The book provides glimpses into the growth and practice of nationalist consciousness under Gandhi’s leadership in the city. It details Gandhi’s activism as he inspired people to think afresh about the British rule and question the then prevailing injustice. It also brings alive episodes of national and local relevance as it paints vivid descriptions of Gandhi’s non violent struggle, bonfires of foreign cloth, the Quit India Movement, birth of the khadi bhandars, fundraising activities for Harijans along side the freedom struggle and massive support from the merchant and business communities of the city. Though Gandhi cared little for cinema and art, the literature, films and music of the times reflected and remained committed to his call for freedom and patriotism. Through the details of Gandhi’s public meetings on the roads, by lanes, market places and amidst British built Gothic structures, the book explains the special relationship that the city and the leader shared in the making of the history of nationalism. Places such as Kalbadevi, Vile Parle, Wadala, Giragum, Parel, Lower Parel, Crawford Market Square, Grant Road Abdul Rehman Street, Chawls Maidans Hornimon Circle and education institutions such as Wilson College, theatre houses(to name a few) come alive as sites negotiating with aspiration of Gandhis swaraj. Thus, one gains an understanding of the cultural transformations in the city by examining its physical and non physical public spheres through a linear historical perspective. It also gives an insight who its agents were, from legal luminaries like Justice Ranade,, BadruddinTayabji, Sir Pherozeshah Mehta, to Parsi philanthropists and visionaries, Student unions,labour unions, Merchant Associations, Christian missionaries, educationists and freedom fighters. It explains the ability of the city to accommodate varying functions of different groups that inhabited it and made it a heterogenous space. Almost every area of Bombay has been addressed and small details of almost every corner of Bombay as having a story of its rendezvous with Gandhi’s activism(especially accounts of small shops and households responding to Gandhi’s call for swadeshi and swaraj) explains not only Gandhi’s mass appeal at grass root level but also the city’s unique involvement in the struggle for independence.

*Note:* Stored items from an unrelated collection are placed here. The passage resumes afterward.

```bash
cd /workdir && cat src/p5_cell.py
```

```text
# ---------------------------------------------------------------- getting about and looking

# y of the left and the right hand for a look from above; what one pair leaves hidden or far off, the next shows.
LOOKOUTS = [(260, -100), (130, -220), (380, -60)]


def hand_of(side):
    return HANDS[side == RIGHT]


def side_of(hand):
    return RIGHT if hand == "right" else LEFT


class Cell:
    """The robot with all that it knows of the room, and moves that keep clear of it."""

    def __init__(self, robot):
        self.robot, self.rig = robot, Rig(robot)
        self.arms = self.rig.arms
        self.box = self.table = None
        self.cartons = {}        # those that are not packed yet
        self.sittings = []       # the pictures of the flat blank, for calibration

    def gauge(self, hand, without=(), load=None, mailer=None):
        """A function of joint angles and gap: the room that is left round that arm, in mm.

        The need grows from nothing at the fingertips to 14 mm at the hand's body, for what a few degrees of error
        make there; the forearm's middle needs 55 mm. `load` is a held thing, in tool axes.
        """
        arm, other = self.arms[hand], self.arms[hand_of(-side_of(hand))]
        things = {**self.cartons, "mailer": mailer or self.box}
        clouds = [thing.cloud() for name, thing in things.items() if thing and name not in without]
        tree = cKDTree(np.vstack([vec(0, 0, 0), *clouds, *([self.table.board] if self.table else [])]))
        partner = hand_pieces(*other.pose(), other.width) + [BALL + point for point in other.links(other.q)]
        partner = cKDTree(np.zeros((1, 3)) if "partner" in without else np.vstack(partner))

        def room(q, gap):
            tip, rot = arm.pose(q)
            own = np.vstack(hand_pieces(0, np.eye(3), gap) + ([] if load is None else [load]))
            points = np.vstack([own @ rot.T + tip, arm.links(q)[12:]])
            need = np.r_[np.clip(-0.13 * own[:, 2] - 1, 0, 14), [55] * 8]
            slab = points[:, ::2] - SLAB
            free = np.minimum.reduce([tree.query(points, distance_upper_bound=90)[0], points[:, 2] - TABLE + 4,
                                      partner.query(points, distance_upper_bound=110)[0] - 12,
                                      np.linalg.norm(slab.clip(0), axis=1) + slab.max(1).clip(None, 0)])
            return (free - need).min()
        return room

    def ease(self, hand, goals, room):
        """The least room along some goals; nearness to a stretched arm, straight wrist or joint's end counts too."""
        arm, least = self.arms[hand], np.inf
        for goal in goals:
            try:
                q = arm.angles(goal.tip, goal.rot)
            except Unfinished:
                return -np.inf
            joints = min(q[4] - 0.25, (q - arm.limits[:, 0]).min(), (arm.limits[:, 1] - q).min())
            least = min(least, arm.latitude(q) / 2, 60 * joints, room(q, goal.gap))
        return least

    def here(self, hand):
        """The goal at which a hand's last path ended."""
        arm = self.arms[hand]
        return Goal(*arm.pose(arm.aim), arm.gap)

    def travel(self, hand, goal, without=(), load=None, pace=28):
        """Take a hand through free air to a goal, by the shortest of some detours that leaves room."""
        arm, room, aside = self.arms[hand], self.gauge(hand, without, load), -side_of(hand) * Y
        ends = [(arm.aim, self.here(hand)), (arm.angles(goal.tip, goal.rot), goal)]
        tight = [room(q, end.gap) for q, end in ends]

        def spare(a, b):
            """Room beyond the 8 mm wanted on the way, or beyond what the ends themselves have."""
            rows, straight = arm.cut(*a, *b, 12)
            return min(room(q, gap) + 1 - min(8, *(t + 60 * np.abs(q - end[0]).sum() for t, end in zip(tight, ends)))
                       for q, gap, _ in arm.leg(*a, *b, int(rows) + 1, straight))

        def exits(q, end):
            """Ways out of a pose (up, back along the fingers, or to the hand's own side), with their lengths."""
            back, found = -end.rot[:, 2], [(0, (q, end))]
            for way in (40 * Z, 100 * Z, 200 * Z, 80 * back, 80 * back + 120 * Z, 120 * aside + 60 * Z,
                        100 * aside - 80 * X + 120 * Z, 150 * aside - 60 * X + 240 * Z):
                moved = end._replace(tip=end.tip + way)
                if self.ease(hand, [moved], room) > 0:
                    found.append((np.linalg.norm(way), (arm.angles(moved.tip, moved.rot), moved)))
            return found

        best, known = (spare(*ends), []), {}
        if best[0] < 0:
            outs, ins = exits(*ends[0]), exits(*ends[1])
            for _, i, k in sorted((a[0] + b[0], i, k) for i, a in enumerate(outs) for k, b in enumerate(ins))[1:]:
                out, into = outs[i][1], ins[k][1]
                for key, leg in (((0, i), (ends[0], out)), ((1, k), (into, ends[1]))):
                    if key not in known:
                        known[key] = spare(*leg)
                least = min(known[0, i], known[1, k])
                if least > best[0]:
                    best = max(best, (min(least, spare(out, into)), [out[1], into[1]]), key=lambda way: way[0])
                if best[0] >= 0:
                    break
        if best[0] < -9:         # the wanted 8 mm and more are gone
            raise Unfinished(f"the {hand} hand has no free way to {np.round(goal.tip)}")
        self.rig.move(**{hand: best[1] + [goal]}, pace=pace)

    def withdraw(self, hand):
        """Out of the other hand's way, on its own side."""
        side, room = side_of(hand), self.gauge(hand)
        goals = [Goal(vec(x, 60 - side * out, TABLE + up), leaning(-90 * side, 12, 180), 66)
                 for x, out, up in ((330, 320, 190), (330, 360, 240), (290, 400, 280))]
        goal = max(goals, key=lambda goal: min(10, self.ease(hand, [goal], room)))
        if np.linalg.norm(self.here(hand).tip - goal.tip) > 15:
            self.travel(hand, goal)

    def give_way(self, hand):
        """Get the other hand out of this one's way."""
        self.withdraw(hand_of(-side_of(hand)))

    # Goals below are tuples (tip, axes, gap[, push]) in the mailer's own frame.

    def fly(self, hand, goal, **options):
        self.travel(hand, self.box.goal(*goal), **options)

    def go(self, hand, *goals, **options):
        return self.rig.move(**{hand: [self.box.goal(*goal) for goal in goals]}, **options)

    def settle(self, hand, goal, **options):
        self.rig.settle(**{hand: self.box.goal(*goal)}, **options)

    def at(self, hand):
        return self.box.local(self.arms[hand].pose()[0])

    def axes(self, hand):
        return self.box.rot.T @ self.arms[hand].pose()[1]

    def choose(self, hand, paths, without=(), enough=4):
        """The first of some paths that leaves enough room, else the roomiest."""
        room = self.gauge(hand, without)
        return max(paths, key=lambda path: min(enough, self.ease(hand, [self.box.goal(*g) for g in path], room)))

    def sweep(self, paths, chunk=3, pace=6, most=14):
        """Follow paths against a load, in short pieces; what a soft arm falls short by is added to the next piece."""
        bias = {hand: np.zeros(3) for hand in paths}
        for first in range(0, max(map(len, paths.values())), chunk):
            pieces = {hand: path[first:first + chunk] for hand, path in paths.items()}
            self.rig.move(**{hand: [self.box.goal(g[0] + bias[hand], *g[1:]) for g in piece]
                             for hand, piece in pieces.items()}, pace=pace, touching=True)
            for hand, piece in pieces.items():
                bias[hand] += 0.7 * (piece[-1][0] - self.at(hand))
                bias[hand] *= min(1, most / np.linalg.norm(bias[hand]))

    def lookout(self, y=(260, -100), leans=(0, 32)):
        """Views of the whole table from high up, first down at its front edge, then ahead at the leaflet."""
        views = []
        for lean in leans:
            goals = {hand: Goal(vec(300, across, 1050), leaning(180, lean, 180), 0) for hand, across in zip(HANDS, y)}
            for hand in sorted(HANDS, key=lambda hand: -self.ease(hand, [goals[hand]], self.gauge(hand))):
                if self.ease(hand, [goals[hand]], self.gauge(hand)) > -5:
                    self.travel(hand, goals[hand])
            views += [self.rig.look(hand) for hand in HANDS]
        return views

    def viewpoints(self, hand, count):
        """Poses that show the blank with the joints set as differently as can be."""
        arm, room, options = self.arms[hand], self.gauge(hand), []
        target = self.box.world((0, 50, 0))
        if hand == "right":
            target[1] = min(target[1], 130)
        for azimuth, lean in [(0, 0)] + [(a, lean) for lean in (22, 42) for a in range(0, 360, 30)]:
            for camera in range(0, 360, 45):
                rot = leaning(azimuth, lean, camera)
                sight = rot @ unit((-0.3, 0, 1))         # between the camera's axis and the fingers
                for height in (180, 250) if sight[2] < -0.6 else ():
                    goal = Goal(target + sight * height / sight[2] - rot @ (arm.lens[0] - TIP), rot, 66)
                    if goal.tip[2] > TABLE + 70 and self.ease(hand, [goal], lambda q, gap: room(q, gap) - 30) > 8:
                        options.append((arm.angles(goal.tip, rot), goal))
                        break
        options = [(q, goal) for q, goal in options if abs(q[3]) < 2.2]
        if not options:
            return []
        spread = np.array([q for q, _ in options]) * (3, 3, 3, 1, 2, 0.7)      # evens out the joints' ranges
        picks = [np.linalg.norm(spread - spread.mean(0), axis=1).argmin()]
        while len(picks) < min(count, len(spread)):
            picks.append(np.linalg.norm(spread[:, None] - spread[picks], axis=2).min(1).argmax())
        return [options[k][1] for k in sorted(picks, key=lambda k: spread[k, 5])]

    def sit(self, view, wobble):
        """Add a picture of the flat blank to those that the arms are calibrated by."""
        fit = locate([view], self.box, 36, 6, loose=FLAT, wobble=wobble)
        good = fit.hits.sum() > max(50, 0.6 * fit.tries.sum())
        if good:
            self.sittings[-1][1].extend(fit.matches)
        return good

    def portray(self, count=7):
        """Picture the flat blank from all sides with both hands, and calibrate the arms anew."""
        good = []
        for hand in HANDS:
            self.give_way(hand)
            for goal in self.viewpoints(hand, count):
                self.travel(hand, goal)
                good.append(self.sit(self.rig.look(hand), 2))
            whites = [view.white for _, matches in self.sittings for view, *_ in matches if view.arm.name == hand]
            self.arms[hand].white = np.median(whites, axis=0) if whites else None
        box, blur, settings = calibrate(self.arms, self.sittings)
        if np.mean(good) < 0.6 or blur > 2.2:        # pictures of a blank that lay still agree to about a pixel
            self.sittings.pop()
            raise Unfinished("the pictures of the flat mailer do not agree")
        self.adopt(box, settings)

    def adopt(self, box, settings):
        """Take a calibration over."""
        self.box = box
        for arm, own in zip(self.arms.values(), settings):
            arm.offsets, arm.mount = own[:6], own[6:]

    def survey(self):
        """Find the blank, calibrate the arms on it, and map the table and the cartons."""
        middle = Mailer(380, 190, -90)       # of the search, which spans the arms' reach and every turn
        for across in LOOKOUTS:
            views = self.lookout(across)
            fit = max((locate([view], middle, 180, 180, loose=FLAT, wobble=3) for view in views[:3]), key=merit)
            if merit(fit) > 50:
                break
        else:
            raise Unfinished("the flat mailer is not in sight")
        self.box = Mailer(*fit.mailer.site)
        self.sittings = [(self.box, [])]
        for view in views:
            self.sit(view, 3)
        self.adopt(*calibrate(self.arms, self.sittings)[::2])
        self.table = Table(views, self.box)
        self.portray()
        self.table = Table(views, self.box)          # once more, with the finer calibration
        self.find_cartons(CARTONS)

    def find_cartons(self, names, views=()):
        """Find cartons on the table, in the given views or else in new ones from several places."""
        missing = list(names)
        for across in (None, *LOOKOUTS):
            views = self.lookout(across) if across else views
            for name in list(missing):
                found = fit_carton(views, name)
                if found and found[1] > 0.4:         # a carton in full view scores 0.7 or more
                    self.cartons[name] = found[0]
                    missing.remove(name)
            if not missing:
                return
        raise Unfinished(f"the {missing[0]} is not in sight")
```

Bombay’s unconventional involvement in the freedom struggle and its Gandhian legacy is absent, forgotten, almost deliberately wiped off today as historic spaces such as maidans have become spaces for more “useful” activities such as private cricket coaching! Diminishing open spaces, strong capitalist forces replacing local markets and mills with commercial mall culture, advent of multiplex culture, politics of regionalism, vertical growth of city and communal diharmony are few instances of power hegemonies that have destroyed the revolutionary and critical spirit of the city. As one reads the book one can also feels a sense of loss as the descriptions seem mere nostalgia and show little resemblances to the spaces as they exist today; as Mumbai. True to its claim, it offers nothing more than descriptions, there is no critical analysis, yet it opens the opportunity to dig out the both Gandhi’s and city’s variegated temporalities and critical lineages, in order to construct both Gandhi’s and the city’s obfuscated political and philosophical history.